A BRIEF HISTORY OF TIME may well be both the most bought and most unread book of all time. But if Stephen Hawking remains simply a talking point, other more accessible scientists - Richard Dawkin and Steve Jones, for example - are actually read. For the moment at least, science sells and the burgeoning Science Masters series launched a couple of years back by Weidenfeld & Nicolson is evidence of our continuing interest. Two new titles will surely look good on the coffee table. Susan A Greenfield's The Human Brain: A Guided Tour aims to introduce "not just non-biologists but non-students to what lies within their skull" - appropriate in the 1990s, designated by the then President George Bush as "the Decade of the Brain". Based on her 1994 Royal Institution Christmas Lectures, the book explores the different regions of the brain and also points out that size has nothing to do with intelligence: an elephant's brain, for example, is five times bigger than our own but that doesn't mean the elephant is more intelligent.
And size brings us to another book in the series: Why Is Sex Fun? Jared Diamond argues that the male member is unnecessarily large as compared to, say, that of the orangutan, which sexually outperforms its human counterpart. Professor Diamond suggests that humans are sexually inefficient, our practices wasteful of energy and counter-evolutionary. Our nearest relatives do not indulge in recreational sex.

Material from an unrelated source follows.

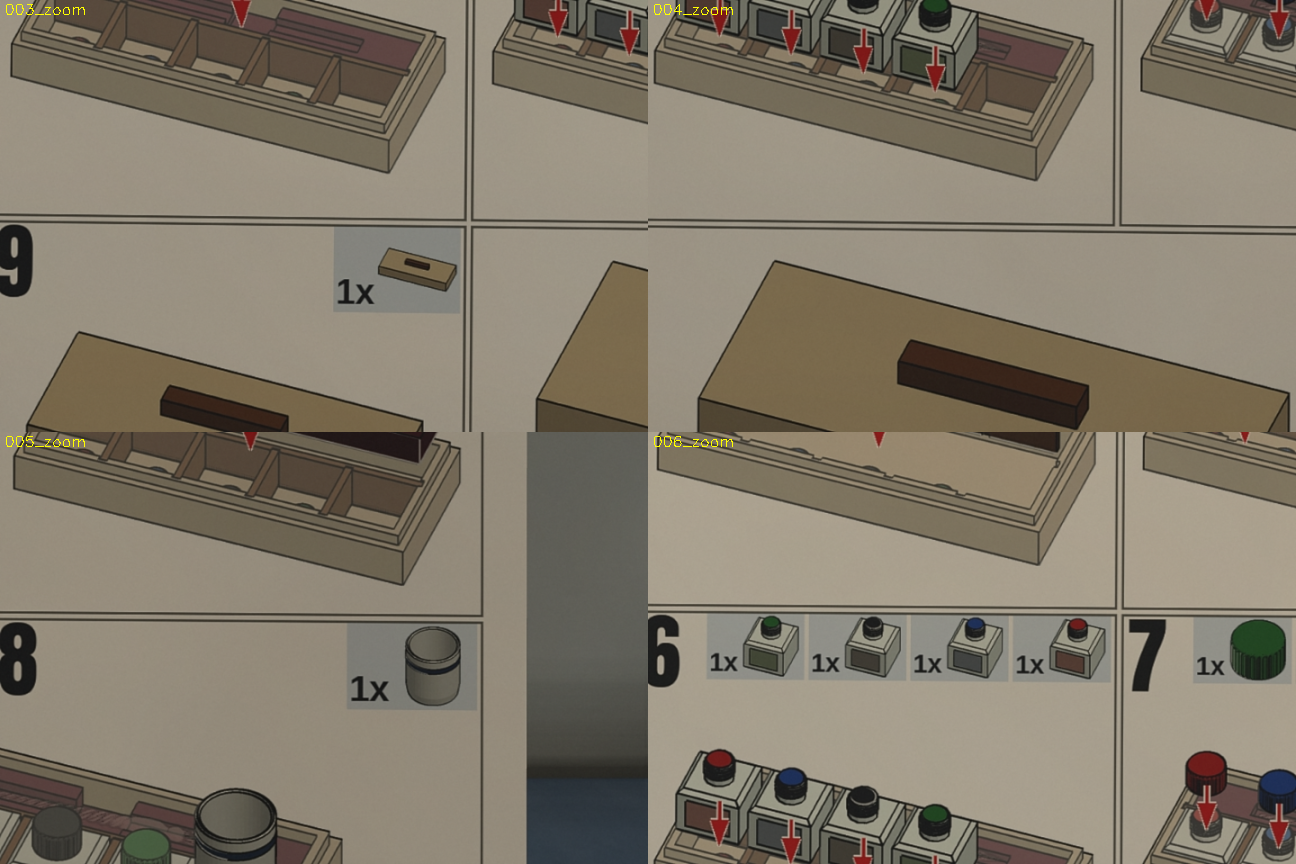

WHO IS the world's best-selling non-fiction author and the world's most widely read gardening writer? Why, Salford-born Dr David Hessayon, FRMS, FRES, FRSA, FIBiol, FBIM, FIHort, whose Expert series of gardening books has sold 39 million copies since the first title, Be Your Own Gardening Expert, was launched in 1959. And he invented Baby-Bio, the house plant's answer to Pedigree Chum. In 1996 alone, seven of the year's top 10 best- selling gardening books were Experts, with The House Plant Expert - in the top 10 for 36 years - at number 6. Most of the copies are bought not in bookshops but in such places as B&Q and Homebase and, while purists may sneer, the Royal Horticultural Society has no doubts. "Nobody has improved on the formula for getting facts on the page in the most immediately intelligible manner," says librarian Brent Elliott.